What did Bright Minds (DRUG) announce on November 17, 2025 about PWS?

Bright Minds added four PWS experts to its Scientific Advisory Board and detailed the NOVA Phase 2a study for BMB-101 and plans for BMB-105.

What is the design and duration of the NOVA study for DRUG's BMB-101?

NOVA is a double-blind, randomized Phase 2a trial lasting up to 16 weeks with a 4-week screening, 4-week titration, and 8-week maintenance.

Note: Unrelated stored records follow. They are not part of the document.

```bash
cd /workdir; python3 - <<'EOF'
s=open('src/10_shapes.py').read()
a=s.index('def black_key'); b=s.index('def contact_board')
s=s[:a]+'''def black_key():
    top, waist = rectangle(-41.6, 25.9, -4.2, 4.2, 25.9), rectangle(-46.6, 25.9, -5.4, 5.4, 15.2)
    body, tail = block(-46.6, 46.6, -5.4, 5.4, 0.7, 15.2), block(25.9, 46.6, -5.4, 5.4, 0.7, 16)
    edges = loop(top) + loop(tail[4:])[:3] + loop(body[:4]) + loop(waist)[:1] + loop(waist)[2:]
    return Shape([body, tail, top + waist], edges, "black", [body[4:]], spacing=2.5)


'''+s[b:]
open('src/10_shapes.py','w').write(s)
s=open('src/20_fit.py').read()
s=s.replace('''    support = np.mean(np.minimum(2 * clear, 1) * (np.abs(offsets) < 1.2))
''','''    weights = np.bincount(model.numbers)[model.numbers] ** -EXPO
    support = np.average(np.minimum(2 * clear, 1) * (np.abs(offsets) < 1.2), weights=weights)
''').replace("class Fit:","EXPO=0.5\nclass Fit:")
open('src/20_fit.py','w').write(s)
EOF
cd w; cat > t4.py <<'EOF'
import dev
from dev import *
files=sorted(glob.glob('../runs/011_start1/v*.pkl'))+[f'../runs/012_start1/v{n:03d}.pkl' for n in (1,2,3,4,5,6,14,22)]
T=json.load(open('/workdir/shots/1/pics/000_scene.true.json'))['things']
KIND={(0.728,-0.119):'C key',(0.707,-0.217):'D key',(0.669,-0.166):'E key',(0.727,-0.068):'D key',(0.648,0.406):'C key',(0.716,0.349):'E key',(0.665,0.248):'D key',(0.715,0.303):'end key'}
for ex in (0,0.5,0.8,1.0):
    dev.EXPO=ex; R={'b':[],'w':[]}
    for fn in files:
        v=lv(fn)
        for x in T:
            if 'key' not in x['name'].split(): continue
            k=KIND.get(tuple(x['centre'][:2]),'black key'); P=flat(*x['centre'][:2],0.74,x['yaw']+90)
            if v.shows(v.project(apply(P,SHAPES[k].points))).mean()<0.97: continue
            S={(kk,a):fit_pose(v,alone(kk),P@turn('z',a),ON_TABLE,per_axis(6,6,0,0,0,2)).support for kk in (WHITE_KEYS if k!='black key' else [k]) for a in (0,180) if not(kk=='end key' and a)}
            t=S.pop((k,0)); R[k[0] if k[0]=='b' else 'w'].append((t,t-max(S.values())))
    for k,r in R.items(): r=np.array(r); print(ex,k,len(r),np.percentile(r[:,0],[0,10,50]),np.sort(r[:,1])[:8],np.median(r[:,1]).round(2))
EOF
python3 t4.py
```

What is the primary endpoint of the NOVA Phase 2a study (DRUG)?

Primary endpoint is change from baseline in HQ-CT hyperphagia questionnaire scores over time.

Who are some experts joining Bright Minds' SAB for PWS (DRUG)?

New SAB members include Tania Markovic, Jennifer L. Miller, Elizabeth Roof, and Theresa V. Strong.

Will participants in DRUG's NOVA study have additional treatment access after blinded phase?

Yes, participants may elect to enter an unblinded open-label phase to receive BMB-101 for up to 9 months.

What secondary measures will Bright Minds (DRUG) use in the NOVA trial?

Secondary endpoints include CGI-S, CGI-I, Caregiver Global Impression scores, and changes in PWS Profile behavioral measures.